Well Ive heard of some stuff ups like AC Unity getting patched and basically downloading the whole game again (wasn’t a day 1 patch) and obviously it’s game-by-game, but generally it’s replaced the original the patched version. As in the 10gb version. Although ive had no game be that small except lords of the fallen somehow only clocking in at <6gb.
Halo:MCC – 20GB (!)
One thing that really shits me on PS3 / PS4 (I assume XBox is the same) is that when you buy a game off the store, you also have to download all the patches separately. Why not just have the latest, up to date, fully patched version there so you can just download it and play? At least PS4 downloads the updates simultaneously with the game itself (unlike PS3 which would do the game but not the updates until you tried starting the game).
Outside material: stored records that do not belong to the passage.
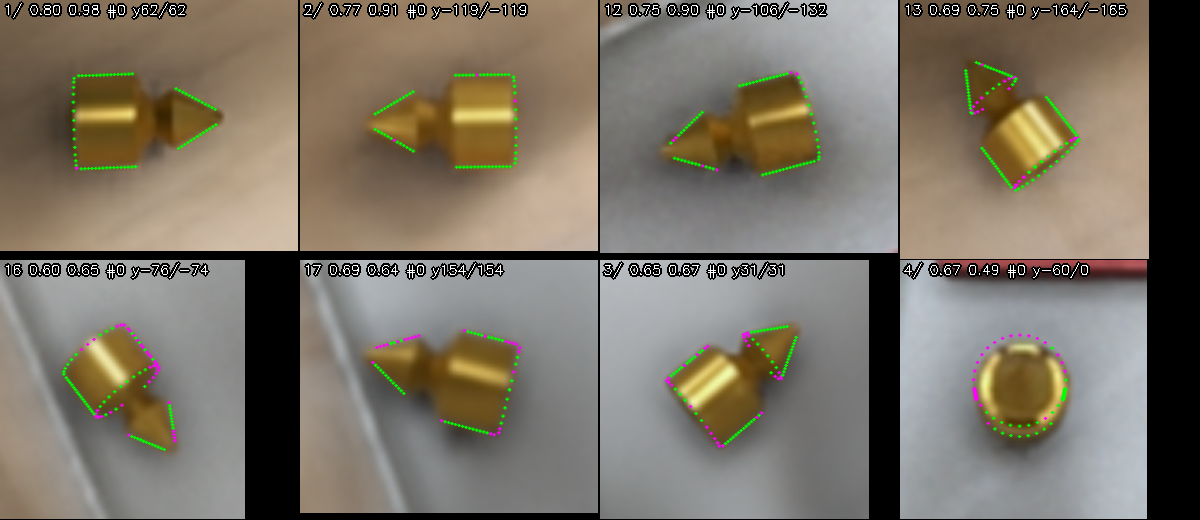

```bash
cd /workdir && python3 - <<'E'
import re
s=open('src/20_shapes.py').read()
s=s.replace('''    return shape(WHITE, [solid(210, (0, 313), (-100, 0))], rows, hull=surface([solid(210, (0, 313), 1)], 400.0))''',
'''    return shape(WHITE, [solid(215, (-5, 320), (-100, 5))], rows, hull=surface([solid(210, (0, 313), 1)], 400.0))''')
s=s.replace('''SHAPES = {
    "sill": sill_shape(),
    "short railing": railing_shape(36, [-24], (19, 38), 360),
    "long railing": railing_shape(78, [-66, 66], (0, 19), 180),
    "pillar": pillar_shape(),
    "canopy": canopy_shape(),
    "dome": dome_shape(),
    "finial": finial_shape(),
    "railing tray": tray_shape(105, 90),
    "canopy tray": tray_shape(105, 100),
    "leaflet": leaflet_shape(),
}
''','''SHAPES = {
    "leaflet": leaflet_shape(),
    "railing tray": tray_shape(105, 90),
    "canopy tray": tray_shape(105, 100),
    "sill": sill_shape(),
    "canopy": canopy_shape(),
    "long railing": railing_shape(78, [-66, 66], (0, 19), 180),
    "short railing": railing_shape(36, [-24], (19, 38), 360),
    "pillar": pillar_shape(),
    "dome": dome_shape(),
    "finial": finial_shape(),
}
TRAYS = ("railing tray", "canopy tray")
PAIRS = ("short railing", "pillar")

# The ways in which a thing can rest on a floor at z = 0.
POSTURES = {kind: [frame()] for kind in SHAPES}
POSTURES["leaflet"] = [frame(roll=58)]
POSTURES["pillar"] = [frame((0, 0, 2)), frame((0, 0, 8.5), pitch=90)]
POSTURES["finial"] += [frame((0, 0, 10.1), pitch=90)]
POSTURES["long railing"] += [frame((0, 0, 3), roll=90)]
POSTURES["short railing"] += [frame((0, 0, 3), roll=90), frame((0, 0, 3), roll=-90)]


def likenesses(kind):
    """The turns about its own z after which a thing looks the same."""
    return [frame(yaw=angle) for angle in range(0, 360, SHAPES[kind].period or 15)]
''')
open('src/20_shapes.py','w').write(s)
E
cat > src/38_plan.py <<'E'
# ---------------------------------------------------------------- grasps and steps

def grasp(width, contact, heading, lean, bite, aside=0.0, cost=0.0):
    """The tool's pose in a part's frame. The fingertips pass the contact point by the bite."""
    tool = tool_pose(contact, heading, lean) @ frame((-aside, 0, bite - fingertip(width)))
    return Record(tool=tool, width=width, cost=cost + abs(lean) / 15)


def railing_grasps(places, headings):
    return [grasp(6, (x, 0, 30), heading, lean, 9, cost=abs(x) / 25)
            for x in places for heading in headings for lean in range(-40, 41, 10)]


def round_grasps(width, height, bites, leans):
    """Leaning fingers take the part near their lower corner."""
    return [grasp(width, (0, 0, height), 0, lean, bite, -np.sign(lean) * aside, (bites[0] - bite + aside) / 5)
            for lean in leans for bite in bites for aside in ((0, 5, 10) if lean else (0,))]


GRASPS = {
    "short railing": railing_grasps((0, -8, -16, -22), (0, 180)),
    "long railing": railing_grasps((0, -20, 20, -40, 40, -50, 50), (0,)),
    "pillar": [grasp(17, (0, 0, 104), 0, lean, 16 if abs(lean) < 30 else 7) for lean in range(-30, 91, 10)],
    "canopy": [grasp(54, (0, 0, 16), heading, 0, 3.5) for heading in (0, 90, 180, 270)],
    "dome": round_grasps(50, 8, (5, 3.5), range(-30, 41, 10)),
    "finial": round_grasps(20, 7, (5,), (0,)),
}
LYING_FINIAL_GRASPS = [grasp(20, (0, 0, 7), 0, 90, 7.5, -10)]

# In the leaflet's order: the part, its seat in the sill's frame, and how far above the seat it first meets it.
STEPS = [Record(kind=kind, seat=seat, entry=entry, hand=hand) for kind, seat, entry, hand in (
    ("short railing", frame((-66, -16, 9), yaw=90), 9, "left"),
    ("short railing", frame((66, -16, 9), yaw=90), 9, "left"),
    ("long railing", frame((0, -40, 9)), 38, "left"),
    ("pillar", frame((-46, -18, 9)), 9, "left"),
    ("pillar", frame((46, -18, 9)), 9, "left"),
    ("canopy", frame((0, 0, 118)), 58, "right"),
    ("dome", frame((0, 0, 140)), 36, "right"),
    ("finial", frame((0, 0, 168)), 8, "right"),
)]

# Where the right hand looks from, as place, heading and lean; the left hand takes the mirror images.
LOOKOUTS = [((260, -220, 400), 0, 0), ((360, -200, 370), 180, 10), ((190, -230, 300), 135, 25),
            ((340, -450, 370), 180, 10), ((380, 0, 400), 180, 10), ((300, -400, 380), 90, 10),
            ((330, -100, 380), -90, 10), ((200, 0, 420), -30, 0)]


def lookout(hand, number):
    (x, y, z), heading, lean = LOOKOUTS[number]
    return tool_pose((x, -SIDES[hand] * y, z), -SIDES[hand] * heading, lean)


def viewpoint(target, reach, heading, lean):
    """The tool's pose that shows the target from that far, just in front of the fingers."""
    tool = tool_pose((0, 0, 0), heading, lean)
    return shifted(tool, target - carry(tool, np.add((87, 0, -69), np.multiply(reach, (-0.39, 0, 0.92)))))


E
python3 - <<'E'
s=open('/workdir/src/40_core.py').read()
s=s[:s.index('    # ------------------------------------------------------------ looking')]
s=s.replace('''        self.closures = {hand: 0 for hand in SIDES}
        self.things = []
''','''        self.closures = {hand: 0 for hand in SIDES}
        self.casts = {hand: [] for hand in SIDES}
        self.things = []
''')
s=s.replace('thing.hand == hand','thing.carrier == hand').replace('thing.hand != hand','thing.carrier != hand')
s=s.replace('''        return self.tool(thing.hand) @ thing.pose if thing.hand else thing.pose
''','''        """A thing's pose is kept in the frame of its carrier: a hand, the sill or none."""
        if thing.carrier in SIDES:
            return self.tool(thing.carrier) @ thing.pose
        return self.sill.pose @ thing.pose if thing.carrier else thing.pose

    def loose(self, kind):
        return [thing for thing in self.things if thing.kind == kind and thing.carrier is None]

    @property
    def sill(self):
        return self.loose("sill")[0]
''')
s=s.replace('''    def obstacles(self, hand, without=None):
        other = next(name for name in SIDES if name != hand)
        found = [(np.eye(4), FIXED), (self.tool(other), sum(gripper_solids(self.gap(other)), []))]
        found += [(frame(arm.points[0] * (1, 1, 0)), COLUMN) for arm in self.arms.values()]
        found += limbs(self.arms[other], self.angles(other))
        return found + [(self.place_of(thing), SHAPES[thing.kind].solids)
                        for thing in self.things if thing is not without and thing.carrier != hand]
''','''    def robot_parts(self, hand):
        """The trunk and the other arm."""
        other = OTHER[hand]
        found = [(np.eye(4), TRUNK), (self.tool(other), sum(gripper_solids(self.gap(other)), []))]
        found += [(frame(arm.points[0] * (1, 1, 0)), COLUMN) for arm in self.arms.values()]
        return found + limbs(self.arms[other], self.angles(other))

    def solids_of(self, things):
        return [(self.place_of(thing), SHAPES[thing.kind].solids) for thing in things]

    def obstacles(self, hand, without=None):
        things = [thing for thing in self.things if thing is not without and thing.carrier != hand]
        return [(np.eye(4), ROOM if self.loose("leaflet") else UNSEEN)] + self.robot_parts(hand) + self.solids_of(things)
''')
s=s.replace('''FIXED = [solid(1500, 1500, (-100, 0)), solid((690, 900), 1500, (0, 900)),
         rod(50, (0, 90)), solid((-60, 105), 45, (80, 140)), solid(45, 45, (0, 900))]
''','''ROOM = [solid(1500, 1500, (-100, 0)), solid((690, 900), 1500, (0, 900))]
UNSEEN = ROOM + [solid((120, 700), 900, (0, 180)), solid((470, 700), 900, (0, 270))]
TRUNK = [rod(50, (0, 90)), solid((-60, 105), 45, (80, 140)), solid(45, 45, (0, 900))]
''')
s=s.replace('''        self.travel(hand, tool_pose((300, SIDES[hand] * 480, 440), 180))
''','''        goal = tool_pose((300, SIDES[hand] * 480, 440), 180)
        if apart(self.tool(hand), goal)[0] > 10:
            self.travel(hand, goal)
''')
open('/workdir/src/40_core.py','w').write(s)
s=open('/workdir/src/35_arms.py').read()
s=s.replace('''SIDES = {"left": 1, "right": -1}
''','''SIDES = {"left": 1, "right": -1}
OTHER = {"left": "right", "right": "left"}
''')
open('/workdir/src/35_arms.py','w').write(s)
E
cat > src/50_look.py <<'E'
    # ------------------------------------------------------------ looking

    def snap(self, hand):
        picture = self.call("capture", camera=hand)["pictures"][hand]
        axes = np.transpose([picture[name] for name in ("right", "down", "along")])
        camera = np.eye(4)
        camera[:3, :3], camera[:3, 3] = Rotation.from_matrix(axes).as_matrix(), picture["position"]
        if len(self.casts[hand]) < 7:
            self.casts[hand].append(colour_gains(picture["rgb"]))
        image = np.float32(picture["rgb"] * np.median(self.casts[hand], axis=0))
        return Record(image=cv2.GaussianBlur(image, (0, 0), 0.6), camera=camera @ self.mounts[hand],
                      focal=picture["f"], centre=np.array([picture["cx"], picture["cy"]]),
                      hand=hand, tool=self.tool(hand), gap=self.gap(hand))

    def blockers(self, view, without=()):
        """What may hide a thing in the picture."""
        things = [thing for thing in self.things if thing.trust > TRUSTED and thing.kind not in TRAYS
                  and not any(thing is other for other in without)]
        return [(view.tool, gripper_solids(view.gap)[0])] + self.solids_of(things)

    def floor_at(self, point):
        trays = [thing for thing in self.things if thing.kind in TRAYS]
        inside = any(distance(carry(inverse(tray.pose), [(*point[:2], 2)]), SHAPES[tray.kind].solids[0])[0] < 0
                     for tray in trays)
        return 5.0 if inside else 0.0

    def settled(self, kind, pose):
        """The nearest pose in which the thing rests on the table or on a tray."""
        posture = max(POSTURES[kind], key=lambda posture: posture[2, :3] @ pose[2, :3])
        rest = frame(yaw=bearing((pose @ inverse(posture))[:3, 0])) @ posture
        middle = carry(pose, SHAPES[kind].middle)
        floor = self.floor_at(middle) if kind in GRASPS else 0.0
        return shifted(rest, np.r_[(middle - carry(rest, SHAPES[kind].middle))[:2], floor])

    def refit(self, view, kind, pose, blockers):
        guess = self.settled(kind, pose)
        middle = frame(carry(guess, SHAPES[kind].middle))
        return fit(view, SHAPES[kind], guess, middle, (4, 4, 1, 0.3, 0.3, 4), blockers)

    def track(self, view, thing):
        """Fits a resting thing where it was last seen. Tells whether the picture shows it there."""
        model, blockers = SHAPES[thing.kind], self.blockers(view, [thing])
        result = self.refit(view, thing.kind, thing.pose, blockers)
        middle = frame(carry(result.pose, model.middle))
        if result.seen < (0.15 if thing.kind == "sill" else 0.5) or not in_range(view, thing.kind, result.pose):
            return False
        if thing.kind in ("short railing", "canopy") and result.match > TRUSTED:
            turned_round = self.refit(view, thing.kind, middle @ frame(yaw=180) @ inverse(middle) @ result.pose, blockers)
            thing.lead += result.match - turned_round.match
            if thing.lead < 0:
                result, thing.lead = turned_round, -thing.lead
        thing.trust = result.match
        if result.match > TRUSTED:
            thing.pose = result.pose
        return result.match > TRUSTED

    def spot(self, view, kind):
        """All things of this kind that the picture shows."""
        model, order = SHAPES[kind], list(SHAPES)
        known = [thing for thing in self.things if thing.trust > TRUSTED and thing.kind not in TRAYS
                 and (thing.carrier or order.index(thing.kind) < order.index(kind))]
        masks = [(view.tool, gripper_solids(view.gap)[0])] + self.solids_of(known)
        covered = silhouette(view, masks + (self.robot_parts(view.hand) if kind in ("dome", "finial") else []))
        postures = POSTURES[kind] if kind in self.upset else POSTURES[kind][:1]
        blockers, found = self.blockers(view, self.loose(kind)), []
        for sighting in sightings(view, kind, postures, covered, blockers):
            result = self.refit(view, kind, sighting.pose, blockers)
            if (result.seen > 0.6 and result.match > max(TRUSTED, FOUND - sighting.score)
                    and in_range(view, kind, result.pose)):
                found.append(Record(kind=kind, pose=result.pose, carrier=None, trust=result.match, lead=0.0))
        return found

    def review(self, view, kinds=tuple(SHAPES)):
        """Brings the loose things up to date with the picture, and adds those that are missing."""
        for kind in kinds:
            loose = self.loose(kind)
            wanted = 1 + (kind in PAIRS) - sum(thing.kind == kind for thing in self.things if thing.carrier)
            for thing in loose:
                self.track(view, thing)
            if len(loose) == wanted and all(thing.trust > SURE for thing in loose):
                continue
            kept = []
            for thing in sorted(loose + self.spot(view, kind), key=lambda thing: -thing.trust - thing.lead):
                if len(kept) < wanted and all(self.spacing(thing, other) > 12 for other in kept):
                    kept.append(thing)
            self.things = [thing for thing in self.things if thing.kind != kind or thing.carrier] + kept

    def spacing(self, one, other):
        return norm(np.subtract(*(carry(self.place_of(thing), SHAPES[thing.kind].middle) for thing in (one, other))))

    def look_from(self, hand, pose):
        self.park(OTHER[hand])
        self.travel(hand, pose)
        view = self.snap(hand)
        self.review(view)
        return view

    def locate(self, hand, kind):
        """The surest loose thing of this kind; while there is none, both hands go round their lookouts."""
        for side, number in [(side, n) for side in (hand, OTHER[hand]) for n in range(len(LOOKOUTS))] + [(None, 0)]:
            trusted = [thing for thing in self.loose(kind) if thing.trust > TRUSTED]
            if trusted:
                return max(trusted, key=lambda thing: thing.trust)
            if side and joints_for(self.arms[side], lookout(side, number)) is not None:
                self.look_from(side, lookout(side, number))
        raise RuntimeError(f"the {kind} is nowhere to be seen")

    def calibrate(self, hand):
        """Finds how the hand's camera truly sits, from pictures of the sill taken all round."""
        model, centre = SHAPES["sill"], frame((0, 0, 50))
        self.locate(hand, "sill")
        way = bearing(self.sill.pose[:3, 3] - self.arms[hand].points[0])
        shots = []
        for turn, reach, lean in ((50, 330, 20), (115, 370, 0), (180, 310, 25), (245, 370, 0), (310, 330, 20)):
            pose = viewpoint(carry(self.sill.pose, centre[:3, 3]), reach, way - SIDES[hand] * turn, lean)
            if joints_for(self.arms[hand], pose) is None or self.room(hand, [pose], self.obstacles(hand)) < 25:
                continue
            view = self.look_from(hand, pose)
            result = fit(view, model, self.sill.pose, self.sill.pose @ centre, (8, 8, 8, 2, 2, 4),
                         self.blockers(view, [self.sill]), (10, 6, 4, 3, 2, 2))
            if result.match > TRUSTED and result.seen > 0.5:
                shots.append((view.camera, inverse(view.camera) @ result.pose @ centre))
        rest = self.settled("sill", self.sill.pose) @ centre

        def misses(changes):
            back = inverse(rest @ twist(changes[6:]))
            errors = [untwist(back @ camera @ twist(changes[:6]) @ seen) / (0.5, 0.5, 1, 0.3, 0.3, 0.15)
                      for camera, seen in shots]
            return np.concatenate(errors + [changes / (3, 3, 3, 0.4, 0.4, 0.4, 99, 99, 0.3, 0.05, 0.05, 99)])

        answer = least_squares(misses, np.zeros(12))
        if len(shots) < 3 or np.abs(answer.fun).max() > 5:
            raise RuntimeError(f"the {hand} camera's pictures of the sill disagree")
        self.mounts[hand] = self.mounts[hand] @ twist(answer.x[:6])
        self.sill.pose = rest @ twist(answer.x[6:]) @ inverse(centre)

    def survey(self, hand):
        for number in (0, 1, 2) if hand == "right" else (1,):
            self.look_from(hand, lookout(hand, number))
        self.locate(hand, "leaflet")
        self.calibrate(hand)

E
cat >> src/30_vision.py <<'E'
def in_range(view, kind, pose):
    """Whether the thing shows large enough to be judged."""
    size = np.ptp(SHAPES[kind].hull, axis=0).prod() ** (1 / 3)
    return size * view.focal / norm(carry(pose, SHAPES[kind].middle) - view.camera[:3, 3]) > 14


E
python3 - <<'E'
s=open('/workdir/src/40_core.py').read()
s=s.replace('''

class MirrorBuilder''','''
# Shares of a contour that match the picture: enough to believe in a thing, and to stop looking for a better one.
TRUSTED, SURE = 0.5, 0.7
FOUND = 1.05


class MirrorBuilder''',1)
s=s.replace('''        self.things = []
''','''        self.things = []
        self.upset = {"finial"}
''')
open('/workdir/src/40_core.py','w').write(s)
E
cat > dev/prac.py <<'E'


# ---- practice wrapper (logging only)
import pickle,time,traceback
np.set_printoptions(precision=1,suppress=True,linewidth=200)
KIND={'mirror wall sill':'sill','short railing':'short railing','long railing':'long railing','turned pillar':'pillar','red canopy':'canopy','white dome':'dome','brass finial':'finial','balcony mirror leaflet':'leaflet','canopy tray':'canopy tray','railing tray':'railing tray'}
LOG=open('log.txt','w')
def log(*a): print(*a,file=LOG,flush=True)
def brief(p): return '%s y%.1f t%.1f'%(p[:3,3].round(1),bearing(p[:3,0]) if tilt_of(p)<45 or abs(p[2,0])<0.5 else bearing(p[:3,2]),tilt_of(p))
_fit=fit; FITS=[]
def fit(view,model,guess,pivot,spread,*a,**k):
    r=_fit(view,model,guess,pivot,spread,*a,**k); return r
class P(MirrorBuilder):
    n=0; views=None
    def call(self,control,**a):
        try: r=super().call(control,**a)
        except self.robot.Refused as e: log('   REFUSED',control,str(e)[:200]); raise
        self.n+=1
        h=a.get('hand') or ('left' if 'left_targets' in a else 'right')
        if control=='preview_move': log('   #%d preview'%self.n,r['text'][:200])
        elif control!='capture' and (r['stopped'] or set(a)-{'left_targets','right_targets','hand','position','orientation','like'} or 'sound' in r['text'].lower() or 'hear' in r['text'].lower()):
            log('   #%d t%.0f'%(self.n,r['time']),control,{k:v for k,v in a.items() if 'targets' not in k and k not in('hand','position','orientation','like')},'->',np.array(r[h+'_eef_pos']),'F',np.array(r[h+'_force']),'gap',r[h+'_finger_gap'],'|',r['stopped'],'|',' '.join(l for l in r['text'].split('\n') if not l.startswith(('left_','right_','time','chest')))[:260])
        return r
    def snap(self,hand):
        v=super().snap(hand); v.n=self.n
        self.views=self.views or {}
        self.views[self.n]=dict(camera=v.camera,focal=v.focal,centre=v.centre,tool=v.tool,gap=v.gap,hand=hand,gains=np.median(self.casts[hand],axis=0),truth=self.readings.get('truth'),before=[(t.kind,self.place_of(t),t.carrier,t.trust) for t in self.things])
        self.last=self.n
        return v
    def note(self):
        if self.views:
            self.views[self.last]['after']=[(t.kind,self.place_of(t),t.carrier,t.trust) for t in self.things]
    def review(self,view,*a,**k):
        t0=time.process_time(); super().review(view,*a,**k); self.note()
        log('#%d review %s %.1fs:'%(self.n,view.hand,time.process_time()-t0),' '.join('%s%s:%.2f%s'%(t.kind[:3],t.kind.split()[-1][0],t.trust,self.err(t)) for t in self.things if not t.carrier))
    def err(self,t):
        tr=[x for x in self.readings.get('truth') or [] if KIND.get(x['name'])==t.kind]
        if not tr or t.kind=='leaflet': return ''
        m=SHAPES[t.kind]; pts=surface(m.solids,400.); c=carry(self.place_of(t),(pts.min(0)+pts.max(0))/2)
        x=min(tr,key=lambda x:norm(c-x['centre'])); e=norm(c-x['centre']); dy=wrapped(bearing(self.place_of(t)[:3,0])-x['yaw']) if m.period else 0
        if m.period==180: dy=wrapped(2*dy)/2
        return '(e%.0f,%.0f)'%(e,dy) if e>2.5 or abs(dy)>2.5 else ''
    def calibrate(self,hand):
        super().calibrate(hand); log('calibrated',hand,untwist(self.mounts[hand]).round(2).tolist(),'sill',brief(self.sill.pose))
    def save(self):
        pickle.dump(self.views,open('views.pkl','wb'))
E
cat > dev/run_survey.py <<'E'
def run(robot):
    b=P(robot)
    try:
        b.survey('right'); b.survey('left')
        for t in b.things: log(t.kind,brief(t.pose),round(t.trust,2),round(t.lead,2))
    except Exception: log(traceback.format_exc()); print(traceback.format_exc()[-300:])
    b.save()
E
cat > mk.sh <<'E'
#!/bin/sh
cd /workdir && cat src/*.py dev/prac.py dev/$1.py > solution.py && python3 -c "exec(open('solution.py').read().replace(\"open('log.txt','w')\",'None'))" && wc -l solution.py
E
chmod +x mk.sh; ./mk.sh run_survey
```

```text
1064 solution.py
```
But it’s still a waste of quota when there’s no reason you couldn’t just keep the game updated on the store.
Doesn’t happen that way on xbox as far as I know. The version that you download is the current version (time of download) not the release version then patch that.
I don’t have a problem with day-1 patches as a ‘thing’. It makes sense that devs will find things to fix between Gold version and release; the Internet has just made it easier to get those patches earlier.
What I do have a problem with, is massive day-1 patches that only exist to fix bugs that shouldn’t have made it into the Gold. That impression they leave for players that it’s ok that the released game is full of bugs, that they don’t care about sealed-in quality – just fix it later.
I’d be interested to know how many out of those twenty four were unplayable without first downloading and applying the patch?
Some of them just list new maps or weapons in the patch notes, so I assume they could be played out of the box. But some with bug fixes and such could of been required to play.